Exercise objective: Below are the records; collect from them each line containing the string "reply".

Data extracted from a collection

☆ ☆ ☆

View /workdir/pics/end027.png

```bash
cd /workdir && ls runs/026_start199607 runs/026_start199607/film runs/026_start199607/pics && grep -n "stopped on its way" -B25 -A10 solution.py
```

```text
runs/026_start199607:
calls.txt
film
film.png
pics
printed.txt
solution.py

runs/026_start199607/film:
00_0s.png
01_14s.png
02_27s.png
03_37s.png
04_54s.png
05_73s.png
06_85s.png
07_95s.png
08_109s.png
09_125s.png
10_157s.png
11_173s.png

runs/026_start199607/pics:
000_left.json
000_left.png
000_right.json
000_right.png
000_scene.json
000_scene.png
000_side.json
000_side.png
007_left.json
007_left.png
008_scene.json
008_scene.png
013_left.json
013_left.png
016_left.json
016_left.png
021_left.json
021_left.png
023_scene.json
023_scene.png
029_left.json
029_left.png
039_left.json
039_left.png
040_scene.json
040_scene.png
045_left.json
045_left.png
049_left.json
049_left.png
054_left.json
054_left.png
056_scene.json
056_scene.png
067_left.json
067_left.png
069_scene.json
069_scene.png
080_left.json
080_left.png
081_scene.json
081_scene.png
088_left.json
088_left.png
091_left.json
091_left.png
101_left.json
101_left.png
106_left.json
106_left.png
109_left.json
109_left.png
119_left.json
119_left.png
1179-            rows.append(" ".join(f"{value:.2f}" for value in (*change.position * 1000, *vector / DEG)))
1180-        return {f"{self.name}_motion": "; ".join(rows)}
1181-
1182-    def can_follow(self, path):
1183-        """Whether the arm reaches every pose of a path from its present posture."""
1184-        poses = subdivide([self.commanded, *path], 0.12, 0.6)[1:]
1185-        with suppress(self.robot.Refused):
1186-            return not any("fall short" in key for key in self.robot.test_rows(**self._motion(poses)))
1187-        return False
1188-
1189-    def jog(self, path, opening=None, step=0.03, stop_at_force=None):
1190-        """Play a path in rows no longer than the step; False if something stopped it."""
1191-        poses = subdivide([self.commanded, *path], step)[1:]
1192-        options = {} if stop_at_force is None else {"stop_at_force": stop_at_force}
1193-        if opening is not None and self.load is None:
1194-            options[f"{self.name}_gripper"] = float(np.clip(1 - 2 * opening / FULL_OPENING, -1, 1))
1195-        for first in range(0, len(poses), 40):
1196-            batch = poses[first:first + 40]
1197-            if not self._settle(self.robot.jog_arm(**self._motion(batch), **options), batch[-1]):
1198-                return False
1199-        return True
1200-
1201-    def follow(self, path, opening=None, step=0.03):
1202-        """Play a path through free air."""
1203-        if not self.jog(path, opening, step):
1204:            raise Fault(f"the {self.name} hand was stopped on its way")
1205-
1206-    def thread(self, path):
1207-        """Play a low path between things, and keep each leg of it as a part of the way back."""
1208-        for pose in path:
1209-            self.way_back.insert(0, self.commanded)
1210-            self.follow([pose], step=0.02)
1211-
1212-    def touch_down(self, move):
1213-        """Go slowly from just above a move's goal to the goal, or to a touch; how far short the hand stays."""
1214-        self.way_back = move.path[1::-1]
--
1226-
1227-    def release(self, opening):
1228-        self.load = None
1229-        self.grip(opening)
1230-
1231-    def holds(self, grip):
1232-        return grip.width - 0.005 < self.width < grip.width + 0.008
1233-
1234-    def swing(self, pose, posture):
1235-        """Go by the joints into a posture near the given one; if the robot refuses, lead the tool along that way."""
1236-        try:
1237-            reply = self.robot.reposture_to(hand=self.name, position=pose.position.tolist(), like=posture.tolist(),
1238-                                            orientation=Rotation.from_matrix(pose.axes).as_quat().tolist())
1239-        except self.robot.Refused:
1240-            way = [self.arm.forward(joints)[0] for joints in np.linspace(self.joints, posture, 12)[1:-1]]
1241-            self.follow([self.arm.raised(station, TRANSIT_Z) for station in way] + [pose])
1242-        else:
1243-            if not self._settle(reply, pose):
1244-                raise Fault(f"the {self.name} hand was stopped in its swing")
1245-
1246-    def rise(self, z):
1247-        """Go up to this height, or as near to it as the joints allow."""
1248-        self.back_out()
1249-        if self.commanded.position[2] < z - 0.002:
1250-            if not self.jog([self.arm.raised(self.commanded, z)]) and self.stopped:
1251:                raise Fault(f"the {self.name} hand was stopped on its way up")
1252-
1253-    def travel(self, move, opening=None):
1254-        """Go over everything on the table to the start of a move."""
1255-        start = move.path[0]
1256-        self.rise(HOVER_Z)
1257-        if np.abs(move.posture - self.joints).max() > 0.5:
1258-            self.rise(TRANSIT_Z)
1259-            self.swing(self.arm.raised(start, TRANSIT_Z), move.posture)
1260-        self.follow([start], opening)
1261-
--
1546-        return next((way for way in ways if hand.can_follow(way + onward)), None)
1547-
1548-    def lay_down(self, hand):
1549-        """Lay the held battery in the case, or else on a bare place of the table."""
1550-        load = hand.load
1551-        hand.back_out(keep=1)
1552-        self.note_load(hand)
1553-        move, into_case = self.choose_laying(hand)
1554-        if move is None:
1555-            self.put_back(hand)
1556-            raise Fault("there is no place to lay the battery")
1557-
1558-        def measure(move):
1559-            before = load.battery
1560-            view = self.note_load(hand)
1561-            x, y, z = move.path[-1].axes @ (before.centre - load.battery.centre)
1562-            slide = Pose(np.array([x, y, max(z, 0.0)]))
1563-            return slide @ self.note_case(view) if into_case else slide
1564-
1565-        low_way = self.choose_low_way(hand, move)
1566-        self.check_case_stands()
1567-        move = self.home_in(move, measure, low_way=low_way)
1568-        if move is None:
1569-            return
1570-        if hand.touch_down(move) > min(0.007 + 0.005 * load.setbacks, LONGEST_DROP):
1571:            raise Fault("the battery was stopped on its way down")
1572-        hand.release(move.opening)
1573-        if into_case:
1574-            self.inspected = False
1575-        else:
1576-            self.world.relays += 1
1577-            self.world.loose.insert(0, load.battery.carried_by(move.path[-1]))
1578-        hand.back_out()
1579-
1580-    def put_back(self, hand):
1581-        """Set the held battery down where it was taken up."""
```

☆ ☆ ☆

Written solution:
1237-            reply = self.robot.reposture_to(hand=self.name, position=pose.position.tolist(), like=posture.tolist(),
1243-            if not self._settle(reply, pose):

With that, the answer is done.